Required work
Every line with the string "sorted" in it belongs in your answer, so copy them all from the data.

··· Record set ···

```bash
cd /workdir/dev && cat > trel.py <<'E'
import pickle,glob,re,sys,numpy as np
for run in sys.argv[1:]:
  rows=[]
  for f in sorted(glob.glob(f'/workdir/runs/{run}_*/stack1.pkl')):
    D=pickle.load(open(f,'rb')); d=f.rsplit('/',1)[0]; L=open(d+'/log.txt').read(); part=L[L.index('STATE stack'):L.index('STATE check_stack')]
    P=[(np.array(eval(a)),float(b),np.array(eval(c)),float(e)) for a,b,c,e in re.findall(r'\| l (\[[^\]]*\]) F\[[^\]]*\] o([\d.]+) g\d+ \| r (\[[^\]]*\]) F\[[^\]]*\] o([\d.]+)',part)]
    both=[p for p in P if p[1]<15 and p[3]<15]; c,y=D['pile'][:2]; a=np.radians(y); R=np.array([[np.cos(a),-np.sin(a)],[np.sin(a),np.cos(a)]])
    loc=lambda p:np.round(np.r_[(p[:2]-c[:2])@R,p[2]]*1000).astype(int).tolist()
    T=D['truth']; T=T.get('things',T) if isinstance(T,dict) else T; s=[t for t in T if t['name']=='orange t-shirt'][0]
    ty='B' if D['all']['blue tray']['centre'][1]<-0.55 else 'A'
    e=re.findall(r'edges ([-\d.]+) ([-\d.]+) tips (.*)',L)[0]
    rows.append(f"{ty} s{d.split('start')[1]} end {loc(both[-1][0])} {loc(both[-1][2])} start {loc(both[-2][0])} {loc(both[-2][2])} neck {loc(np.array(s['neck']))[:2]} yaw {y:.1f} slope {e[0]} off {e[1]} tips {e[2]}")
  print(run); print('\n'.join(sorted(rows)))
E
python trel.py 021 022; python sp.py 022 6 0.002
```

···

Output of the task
  for f in sorted(glob.glob(f'/workdir/runs/{run}_*/stack1.pkl')):
  print(run); print('\n'.join(sorted(rows)))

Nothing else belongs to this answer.